Friday, Apr. 05, 1968
Hard Months on the Ground
President Johnson's de-escalatory approach comes at a troublous time for allied ground forces in South Viet Nam. Two months after the Tet attacks, they are still largely on the defensive, and in many places in a virtual state of siege. In all probability--regardless of Ho Chi Minh's response, or nonresponse, to Johnson's new terms--U.S. forces in coming months will have to continue their effort to regain the initiative on the ground. South Viet Nam's major population centers are still gravely menaced.
In attempting to go back on the offensive, the allies have found that the war has become even more frustrating. There are fewer big battles, but many more small firefights; the enemy seems to have scattered across the length and breadth of the country. Since many U.S. battalions are tied to defensive duties, the U.S. has fewer troops to cope with the war's new context.
The best index of the conflict's new phase is the casualty rates. The allies have been killing more of the enemy--55,000 since Tet--but they have also been losing more of their own men in the skirmishes that mark the harsher new character of the war. Though U.S. battle deaths dipped to 349 last week, they had been reaching record rates--sometimes above 500 weekly--since the Communist offensive.
Beating the Bushes. From the lush, Mekong Delta to the sterile Demilitarized Zone, the U.S. is hard-pressed to root out the enemy. In fact, the allies have managed to take the offensive in only one region--the 10,000-sq.-mi. Ill Corps area that arches around Saigon. In the war's largest operation, a three-week-old campaign called Resolved to Win, 50,000 U.S. and South Vietnamese troops are beating the bushes. Last week they stirred a series of sharp firefights; 527 Communists were killed, raising the sweep's total to some 2,400. Though the operation has failed in its aim to trap and destroy major Communist units, it nevertheless has forced the three Viet Cong and North Vietnamese divisions that threatened Saigon to disperse.
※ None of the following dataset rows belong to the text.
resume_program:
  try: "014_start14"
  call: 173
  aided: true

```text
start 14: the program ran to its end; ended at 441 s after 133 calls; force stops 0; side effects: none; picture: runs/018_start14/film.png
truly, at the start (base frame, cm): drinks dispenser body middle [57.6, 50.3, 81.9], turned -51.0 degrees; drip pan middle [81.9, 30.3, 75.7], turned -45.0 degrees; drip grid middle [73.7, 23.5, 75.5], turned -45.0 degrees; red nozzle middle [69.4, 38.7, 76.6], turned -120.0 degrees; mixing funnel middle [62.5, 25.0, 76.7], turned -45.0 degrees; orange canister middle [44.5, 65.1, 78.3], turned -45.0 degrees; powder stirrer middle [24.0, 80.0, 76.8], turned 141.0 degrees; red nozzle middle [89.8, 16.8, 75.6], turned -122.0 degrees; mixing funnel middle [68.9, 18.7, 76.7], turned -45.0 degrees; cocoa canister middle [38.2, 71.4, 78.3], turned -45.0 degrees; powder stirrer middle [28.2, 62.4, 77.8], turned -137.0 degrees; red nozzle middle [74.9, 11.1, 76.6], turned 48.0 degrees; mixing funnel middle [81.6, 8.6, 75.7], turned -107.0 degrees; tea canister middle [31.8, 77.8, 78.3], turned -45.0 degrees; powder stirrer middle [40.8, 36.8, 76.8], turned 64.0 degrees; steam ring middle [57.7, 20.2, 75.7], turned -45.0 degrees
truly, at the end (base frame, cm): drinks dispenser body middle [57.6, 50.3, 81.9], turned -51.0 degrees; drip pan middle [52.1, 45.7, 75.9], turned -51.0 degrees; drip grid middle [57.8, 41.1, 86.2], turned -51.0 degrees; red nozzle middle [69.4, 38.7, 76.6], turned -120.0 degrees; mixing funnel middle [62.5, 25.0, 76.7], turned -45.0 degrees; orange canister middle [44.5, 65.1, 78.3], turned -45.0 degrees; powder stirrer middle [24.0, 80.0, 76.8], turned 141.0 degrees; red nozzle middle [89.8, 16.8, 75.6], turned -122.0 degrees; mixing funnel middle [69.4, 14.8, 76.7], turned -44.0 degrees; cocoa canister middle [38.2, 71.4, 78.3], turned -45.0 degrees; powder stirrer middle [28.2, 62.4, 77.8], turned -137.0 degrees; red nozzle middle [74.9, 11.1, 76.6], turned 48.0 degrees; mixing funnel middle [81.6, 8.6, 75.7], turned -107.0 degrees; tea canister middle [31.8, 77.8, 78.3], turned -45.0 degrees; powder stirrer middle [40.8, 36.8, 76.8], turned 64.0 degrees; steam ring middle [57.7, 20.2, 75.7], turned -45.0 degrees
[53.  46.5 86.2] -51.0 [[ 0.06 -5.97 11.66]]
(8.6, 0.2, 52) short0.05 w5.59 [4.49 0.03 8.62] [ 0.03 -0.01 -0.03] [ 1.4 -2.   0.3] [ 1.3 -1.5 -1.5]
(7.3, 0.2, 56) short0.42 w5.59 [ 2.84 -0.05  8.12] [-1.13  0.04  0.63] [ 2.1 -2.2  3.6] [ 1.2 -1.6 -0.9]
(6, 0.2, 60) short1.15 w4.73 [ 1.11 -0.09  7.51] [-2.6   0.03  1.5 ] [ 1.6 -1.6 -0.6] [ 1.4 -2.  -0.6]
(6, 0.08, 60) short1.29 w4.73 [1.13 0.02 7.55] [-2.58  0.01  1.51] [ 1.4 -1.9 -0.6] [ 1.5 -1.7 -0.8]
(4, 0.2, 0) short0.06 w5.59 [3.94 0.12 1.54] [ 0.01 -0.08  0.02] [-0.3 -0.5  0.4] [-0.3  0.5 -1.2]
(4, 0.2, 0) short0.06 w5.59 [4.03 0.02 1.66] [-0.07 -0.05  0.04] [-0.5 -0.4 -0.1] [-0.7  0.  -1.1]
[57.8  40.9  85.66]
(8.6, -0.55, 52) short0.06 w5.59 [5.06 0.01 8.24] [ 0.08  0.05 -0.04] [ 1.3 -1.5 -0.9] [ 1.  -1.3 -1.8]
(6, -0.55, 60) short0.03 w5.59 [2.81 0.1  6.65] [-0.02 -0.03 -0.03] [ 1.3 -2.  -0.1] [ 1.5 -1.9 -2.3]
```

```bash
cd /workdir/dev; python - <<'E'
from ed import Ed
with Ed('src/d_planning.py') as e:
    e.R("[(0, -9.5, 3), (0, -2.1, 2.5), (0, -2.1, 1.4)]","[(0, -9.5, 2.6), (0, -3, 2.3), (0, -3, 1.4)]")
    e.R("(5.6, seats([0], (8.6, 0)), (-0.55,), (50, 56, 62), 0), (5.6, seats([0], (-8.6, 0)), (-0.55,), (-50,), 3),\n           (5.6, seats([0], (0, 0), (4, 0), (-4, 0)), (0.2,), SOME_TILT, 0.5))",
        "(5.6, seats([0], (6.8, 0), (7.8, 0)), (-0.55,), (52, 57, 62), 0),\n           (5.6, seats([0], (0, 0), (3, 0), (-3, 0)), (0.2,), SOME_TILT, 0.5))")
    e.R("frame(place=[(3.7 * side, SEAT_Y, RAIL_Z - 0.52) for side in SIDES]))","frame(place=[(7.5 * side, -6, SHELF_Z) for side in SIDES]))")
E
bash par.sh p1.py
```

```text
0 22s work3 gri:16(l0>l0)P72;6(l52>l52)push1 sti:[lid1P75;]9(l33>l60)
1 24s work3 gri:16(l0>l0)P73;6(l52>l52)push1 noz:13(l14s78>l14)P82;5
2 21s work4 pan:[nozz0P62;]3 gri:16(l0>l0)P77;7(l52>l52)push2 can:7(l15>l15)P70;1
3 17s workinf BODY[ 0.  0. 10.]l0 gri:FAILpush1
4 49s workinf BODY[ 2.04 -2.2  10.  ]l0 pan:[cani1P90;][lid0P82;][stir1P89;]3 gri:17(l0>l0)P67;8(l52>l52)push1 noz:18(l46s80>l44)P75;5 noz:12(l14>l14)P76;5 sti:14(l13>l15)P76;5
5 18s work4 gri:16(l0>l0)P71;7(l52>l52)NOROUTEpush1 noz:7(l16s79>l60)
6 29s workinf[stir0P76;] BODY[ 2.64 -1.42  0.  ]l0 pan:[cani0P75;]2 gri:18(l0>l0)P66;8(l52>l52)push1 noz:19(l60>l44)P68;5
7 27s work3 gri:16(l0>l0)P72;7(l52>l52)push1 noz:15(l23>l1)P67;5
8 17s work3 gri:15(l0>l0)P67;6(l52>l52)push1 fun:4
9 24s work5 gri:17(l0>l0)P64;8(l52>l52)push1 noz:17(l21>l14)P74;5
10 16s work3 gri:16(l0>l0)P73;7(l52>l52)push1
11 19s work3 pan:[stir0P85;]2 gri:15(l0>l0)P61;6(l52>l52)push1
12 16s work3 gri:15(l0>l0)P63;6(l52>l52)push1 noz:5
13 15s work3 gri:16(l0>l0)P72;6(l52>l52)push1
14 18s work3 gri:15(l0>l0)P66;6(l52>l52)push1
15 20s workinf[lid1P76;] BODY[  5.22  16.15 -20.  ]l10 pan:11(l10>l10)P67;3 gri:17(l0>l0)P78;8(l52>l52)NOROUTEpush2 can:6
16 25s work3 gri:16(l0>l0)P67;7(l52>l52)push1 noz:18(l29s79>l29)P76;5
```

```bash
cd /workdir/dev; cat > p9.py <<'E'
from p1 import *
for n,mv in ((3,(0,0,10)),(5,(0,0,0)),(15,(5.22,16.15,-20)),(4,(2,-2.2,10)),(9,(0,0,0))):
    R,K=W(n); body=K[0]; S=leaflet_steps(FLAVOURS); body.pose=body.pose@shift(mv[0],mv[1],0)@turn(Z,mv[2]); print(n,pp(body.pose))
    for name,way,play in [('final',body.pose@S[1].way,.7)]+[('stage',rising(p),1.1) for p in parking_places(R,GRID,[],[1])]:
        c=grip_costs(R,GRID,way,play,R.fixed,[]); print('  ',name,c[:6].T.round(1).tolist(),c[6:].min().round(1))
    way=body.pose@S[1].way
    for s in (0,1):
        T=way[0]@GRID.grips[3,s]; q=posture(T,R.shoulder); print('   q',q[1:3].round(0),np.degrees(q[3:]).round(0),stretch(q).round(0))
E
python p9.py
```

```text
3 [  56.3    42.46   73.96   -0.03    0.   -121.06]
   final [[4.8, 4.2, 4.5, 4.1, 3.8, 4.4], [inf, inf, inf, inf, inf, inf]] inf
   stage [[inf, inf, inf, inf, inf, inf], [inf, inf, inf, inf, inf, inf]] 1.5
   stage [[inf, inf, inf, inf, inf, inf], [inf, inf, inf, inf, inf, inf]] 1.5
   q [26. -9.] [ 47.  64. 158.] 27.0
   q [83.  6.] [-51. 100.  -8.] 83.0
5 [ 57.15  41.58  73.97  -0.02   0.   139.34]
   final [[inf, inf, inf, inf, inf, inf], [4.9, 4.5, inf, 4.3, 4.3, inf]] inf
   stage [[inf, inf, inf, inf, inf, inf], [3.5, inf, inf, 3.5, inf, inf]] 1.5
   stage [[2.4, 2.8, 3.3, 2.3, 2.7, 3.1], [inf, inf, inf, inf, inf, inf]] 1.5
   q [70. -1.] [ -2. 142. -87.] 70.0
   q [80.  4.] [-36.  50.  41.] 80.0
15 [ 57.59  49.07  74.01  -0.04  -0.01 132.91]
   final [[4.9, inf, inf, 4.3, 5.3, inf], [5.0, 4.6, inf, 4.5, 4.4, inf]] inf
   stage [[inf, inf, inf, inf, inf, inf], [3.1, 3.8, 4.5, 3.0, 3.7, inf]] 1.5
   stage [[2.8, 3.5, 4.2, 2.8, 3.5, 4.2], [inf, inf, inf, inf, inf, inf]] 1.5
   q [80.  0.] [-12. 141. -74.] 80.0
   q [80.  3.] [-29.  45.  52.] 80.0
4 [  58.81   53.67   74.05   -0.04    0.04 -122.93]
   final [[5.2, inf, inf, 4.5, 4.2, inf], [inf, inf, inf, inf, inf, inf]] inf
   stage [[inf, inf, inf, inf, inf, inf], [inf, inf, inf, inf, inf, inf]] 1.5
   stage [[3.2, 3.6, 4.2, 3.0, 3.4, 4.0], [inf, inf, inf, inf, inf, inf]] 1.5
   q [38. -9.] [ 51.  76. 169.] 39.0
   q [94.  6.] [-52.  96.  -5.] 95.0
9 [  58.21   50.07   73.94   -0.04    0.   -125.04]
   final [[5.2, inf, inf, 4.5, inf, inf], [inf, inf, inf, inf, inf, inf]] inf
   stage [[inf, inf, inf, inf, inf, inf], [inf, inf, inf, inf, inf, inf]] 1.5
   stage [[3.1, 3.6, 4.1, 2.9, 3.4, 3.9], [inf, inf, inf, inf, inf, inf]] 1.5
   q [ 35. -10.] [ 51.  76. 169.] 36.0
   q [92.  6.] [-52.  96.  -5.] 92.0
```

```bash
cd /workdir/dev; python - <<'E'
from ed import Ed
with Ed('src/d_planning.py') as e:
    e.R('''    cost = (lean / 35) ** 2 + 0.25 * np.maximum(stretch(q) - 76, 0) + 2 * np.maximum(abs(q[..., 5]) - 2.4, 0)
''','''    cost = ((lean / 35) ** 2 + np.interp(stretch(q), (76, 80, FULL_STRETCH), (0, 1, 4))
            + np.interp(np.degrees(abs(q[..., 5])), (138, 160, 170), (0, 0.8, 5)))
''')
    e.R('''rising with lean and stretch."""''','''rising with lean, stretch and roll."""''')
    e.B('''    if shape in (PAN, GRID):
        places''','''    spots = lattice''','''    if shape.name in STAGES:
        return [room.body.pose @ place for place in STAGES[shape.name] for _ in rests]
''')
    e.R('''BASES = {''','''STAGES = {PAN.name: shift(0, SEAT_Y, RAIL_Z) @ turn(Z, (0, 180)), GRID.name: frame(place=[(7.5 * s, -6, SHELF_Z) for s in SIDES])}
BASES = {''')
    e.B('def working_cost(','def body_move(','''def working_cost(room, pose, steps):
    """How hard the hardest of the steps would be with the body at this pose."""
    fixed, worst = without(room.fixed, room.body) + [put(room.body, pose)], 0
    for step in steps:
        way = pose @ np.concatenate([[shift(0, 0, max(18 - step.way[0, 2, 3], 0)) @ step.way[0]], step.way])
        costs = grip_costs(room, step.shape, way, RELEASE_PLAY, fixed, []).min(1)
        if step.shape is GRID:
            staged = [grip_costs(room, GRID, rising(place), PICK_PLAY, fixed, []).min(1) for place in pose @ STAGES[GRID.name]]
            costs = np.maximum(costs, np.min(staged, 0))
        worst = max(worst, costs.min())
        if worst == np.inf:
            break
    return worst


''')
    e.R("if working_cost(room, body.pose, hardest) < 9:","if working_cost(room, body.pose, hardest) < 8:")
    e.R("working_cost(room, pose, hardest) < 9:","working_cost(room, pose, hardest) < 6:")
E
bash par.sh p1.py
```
Elsewhere, the Communists pose a constant threat. The allied military presence has never been strong, for example, in the southernmost IV Corps, which comprises the rice-rich Delta; now it is weaker than ever. The ARVN and Popular Forces fled from the countryside at the onset of Tet, and have been slow to return. The U.S. has only two brigades of the Ninth Infantry in the Delta. Their energies have been fully taxed by the patrols required to keep open Route Four, over which food supplies flow to Saigon.
The U.S. position is even less favorable in the two northern corps. There the enemy continues to roam almost at will in large units, forcing the Americans to stay holed up in their bases most of the time. In the Central Highlands of the II Corps last week three battalions of North Vietnamese regulars managed to break through the perimeter wire of a U.S. artillery base and overran one howitzer position.
On the Prowl. In the northernmost I Corps, 60,000 allied troops are tied down in static positions along the DMZ and in defense lines around Hue, Quang Tri and Danang. There is some sign that General Vo Nguyen Giap has withdrawn one of the two divisions that originally encircled the 6,000 Marines at Khe Sanh. One reason Giap may have chosen to shift a division out of the Khe Sanh vicinity is that U.S. air-power has turned the area into a distinctly inhospitable place.
In a single day, pilots have sometimes counted as many as 300 secondary explosions set off by bombing and strafing attacks, an indication that ammunition dumps or gasoline supply depots were hit. Marines in Khe Sanh sometimes see bodies of North Vietnamese troops flung into the air by the explosions when the bombs are dumped directly on the enemy trenches. As Major Billy F. Nunley, an observation pilot who directs the bombing of targets around Khe Sanh, describes the scene: "It looks like the world caught smallpox and died."